ShreeMetalPrices: Europe will be Severely Hurt by the Global slump, says OECD


The greatest energy crisis that since 1970s will cause a severely slowdown. With Europe being hardest hit, the OECD said, adding that policymakers’ first goal should be to combat inflation. The world economy should avoid going into recession next year.

Although there are many different national outlooks, the Organisation for Economic Cooperation and Development stated on Tuesday that the British economy is expect to lag behind significant peers.

Compared to the OECD’s September predictions. It predicted that global economic growth would fall from 3.1% this year to 2.2% next year before picking up again to 2.7% in 2024.

The head of the OECD, Mathias Cormann, stated at a press conference to unveil the group’s most recent Economic Outlook, “We are not expecting a recession. But we are definitely projecting a period of considerable weakening.

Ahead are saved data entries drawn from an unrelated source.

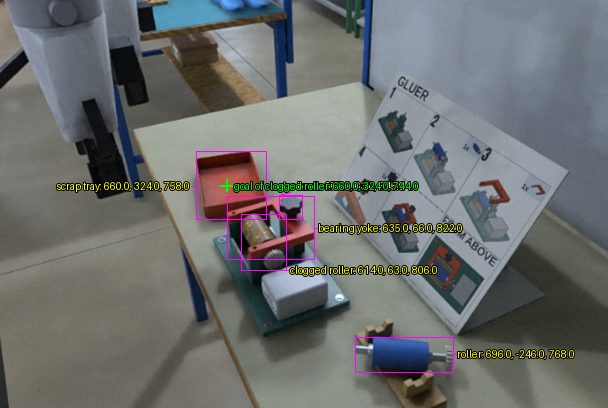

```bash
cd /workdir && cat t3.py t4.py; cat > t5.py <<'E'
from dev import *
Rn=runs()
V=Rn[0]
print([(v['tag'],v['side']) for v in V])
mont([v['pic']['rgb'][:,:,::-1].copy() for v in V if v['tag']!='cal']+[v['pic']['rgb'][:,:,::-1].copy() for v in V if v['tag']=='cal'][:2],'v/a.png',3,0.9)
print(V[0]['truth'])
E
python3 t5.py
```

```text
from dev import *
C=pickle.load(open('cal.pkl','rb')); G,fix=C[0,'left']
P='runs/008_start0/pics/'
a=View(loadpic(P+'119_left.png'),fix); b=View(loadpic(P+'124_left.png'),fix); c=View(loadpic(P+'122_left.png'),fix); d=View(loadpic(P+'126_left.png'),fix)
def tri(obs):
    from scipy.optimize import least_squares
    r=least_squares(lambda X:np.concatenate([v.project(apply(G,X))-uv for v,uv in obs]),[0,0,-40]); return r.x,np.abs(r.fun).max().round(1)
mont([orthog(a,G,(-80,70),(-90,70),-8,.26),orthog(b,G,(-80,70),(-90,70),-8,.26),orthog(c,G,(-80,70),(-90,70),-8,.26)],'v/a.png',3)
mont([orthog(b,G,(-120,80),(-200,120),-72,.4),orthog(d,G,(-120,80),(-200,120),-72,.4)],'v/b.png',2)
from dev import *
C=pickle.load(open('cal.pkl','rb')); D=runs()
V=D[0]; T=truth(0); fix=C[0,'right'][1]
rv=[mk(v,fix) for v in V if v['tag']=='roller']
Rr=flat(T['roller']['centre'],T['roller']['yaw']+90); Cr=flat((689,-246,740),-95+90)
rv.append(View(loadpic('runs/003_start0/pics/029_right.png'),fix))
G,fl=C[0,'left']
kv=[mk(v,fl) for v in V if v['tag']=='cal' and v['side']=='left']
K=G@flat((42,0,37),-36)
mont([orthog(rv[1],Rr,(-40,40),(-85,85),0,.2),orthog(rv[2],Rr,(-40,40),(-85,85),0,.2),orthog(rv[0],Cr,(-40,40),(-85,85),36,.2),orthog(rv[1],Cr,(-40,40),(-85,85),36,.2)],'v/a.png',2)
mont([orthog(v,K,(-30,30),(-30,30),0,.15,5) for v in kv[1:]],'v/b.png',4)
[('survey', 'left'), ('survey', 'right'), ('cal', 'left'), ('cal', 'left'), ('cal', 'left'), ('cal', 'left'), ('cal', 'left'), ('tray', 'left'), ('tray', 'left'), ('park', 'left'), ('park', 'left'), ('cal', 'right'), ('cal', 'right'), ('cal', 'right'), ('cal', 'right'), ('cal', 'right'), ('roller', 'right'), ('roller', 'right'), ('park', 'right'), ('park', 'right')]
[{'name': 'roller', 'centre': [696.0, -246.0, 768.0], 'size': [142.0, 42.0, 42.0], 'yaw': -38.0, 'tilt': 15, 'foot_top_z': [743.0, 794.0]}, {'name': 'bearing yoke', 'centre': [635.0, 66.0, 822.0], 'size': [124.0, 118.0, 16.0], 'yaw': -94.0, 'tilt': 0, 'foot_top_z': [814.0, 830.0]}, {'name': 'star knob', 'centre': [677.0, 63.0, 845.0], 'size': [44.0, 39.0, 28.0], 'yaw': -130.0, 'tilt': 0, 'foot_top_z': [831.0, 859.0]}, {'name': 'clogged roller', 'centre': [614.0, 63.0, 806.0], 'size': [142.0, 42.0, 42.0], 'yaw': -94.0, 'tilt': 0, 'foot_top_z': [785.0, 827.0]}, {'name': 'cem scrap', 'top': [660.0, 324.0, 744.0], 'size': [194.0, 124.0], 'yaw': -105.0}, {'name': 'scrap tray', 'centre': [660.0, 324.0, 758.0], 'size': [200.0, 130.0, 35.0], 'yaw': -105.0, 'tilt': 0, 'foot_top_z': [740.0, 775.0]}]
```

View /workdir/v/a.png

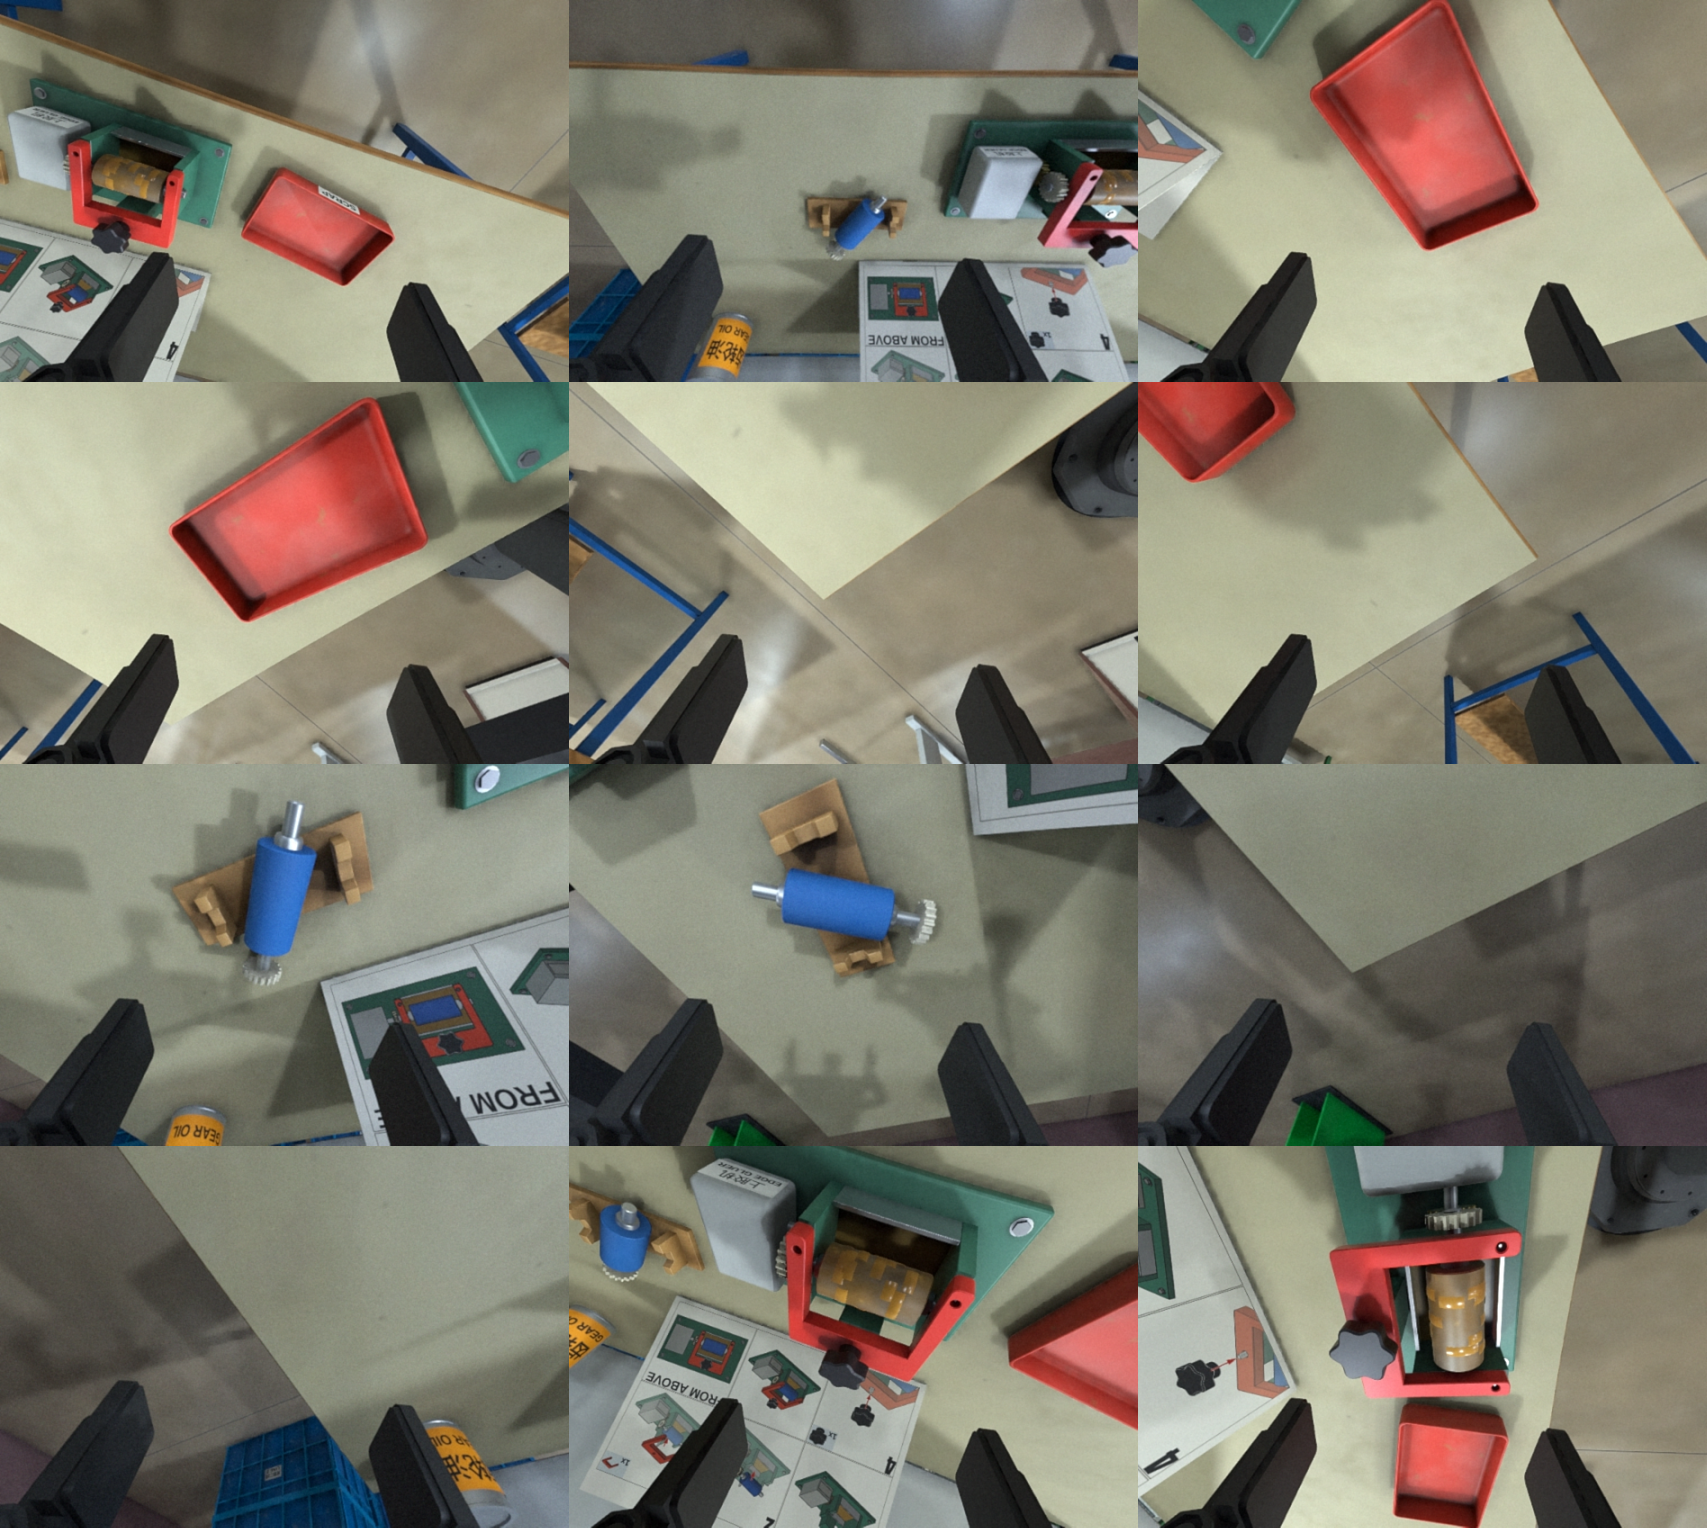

As per OECD, the global downturn is having an unequal impact on economies. With Europe suffering the most as a result of Russia’s conflict in Ukraine. Which is hurting commercial activity and raising energy prices.

It predicted that the GDP of the 19-member euro zone will rise by 3.3% this year, 0.5% in 2023.

And then 1.4% in 2024. This was a little better than the OECD’s forecast from September. Which predicted 3.1% growth for this year & 0.3% in 2023.

Germany, a regional powerhouse whose industry-driven economy is heavily dependent on Russian energy exports, was expect to fall by 0.3% next year, according to the OECD. Which is less dismal than the 0.7% decline forecast in September

Europe economy forecast for 2023 ?

The French economy, which is significantly less dependent upon Russian gas and oil, is predict to rise by 0.6% next year, despite varying outlooks even within Europe.

Italy was only deem to be growing by 0.2%, which suggests that numerous quarterly contractions are likely.

Outside of the euro zone. It was predicted that the British economy will contract by 0.4% in 2019 as a result of rising interest rates, soaring prices. And low confidence, the OECD had previously projected 0.2% increase.

With growth project to slow from 1.8% in this year to 0.5% in 2023 and then rise to 1.0% in 2024. The U.S. economy was expected to fare better.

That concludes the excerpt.